Clearly, it remains insufficient for the advances achieved in the treatment studies for malignant gliomas as they rapidly develop resistance. As we enter the era of targeted therapy and personalized medicine, the development of biomarkers to help select the most appropriate patient population for a specific therapy is key. Rigorous preclinical testing is needed to identify combinations of drugs and targets that are most likely to be effective and tolerated. Although the initial results for HGF/MET signaling-targeted therapies seem disappointing, molecular targeted therapeutic agents hold tremendous promise. Therefore, it is expected that a further understanding of drug modifications, the selection of targeted sites, the tumor immune microenvironment, the complex network of interactions between different tumor cell populations, and the penetration of proper drugs across the BBB will provide us with more thorough insights to find more effective treatment strategies. We should remain optimistic that the ultimate goal of identifying targeted molecular therapies with robust anti-tumor efficacy will be realized for gliomas as it has been for lung cancer and leukemia.

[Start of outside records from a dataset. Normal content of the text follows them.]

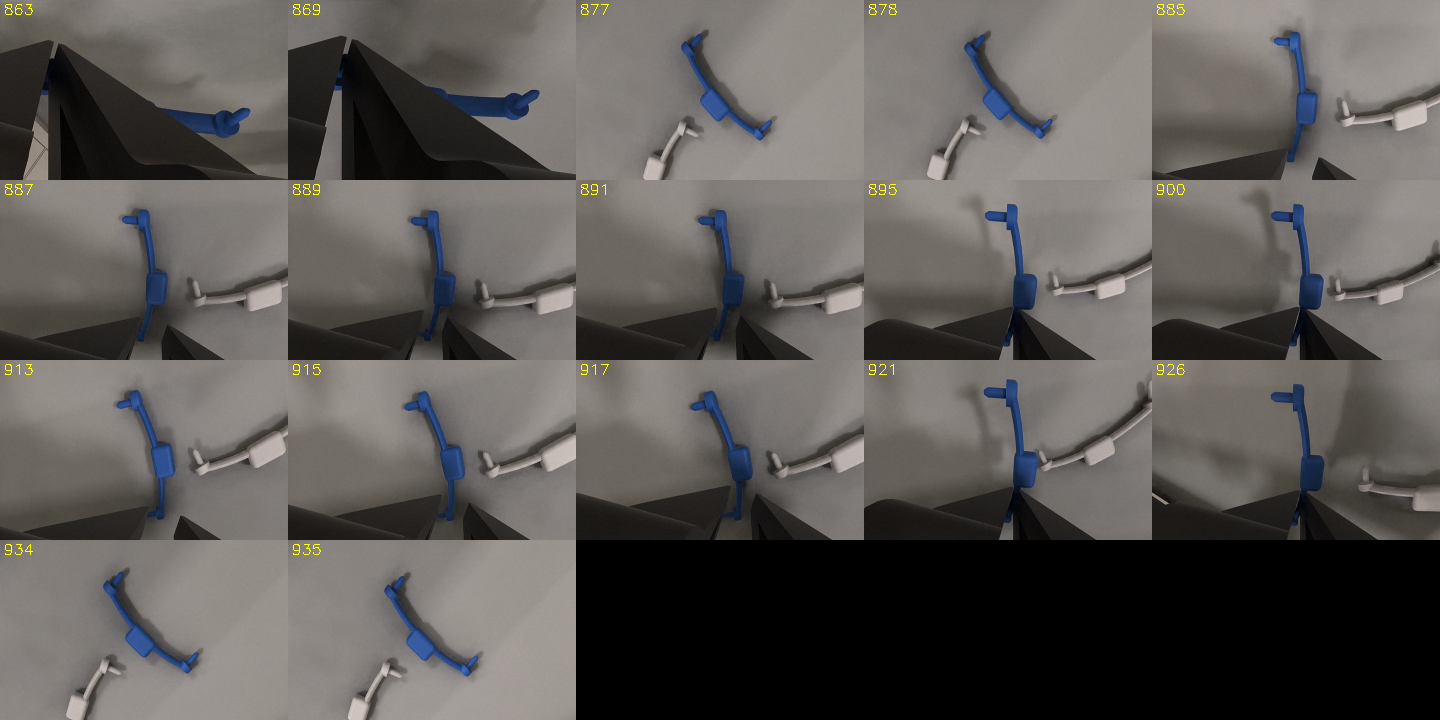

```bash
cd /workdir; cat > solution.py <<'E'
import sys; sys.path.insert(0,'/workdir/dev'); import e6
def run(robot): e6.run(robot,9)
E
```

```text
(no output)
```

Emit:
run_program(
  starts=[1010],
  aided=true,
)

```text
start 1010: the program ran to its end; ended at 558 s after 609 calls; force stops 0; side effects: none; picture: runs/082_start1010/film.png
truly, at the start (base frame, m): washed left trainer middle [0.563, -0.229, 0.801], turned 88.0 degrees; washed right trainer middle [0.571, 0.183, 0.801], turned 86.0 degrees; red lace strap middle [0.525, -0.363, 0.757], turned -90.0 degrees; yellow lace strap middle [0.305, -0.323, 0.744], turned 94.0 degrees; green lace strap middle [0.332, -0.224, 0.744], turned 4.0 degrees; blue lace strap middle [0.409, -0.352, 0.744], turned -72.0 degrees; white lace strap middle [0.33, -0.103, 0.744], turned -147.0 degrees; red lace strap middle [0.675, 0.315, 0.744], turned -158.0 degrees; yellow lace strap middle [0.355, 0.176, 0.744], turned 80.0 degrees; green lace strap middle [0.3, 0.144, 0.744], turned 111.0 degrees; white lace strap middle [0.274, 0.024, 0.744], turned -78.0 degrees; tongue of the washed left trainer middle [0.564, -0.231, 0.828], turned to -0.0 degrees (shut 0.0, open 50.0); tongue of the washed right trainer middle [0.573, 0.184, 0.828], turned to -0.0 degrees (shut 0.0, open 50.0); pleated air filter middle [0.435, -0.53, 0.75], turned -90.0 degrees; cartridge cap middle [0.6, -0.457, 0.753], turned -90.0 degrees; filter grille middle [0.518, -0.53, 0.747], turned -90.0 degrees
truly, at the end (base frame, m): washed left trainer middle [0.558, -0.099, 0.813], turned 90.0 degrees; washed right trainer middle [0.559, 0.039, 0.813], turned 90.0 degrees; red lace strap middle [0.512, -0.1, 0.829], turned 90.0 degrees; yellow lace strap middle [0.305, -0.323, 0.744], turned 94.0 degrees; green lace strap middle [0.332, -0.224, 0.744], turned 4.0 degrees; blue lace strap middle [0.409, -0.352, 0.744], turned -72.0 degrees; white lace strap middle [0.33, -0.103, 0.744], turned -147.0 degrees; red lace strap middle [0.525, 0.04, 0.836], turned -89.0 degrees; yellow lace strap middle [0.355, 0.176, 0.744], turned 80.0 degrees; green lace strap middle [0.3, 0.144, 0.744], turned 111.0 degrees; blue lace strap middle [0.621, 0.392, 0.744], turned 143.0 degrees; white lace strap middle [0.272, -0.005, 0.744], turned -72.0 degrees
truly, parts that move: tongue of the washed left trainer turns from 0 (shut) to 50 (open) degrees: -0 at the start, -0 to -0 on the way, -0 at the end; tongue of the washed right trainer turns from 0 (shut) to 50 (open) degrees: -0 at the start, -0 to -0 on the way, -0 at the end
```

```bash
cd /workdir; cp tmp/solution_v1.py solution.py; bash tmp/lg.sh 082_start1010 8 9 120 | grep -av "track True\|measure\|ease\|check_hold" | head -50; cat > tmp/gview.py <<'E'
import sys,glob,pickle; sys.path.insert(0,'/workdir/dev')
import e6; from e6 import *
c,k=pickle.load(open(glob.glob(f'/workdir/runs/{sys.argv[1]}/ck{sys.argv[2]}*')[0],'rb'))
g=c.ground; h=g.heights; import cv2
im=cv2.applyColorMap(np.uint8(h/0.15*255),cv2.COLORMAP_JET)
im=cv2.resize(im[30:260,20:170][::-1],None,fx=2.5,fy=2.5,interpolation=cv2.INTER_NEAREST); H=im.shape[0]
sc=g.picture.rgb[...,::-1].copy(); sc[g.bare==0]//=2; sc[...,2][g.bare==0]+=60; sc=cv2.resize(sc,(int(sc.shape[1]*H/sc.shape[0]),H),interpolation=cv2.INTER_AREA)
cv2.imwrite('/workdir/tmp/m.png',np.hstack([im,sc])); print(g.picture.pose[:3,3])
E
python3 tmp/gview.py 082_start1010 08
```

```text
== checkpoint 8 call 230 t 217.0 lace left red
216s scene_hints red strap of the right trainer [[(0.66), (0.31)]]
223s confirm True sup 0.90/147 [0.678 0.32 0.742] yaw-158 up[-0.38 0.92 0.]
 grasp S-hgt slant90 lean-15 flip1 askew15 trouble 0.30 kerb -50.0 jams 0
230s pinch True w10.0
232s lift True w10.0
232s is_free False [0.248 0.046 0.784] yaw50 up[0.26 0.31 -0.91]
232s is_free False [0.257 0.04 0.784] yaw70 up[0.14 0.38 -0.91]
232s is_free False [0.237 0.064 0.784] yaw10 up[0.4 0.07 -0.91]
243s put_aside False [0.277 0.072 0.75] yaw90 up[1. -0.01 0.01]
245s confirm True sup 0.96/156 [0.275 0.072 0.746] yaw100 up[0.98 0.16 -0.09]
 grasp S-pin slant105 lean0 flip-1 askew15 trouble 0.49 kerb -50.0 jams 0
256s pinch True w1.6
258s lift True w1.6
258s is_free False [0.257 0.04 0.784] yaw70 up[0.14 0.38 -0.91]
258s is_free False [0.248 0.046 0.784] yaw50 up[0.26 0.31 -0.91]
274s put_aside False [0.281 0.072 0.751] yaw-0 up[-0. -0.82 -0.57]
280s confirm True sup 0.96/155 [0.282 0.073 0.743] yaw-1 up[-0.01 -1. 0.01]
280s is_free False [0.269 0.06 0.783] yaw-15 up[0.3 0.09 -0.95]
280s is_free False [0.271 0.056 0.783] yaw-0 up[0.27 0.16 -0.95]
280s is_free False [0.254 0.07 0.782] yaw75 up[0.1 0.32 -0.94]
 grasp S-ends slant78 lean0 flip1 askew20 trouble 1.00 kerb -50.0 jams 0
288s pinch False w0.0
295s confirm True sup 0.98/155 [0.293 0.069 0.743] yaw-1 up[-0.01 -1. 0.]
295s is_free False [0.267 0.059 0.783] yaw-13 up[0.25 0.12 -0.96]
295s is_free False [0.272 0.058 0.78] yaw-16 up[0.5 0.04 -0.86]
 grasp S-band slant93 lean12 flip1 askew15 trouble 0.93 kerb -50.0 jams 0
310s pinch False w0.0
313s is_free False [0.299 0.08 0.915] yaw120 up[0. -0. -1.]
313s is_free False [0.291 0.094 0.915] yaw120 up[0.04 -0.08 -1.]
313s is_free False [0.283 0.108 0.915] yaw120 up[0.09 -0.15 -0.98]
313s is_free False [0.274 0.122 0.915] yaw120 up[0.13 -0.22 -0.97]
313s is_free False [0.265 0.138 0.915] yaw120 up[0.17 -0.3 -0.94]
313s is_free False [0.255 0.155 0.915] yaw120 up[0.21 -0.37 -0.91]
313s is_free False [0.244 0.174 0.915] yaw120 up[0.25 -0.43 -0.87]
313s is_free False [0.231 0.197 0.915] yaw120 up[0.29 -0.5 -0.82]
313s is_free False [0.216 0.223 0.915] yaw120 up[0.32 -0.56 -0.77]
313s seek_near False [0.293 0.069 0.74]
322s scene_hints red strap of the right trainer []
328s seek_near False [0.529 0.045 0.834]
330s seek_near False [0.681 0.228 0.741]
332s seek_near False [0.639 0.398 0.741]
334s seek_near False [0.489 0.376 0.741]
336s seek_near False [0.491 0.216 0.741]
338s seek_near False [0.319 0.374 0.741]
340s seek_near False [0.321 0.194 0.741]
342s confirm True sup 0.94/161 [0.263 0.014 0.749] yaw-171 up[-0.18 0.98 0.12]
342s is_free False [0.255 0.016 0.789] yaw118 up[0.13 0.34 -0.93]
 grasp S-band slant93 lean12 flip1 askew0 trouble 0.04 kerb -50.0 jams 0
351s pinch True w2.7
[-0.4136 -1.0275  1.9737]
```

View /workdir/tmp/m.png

This review describes the role of MET signaling in gliomas, among which glioblastoma presents a major challenge with limited treatment options and poor prognosis. MET and its ligand hepatocyte growth factor (HGF) play a critical role in the proliferation, survival, migration, invasion, angiogenesis, stem cell characteristics, and therapeutic resistance and recurrence of glioblastomas. The progress made in understanding of MET signaling in glioma and advances in therapies targeting HGF/MET molecules for glioma patients in recent 30 years were highlighted, in addition to studies on the expression and mutation status of MET. Our review makes a significant contribution to the latest concepts related to MET signaling and targeted therapies for glioma, as combined targeted therapy for this pathway and associated molecules remains an attractive strategy for the treatment of this disease.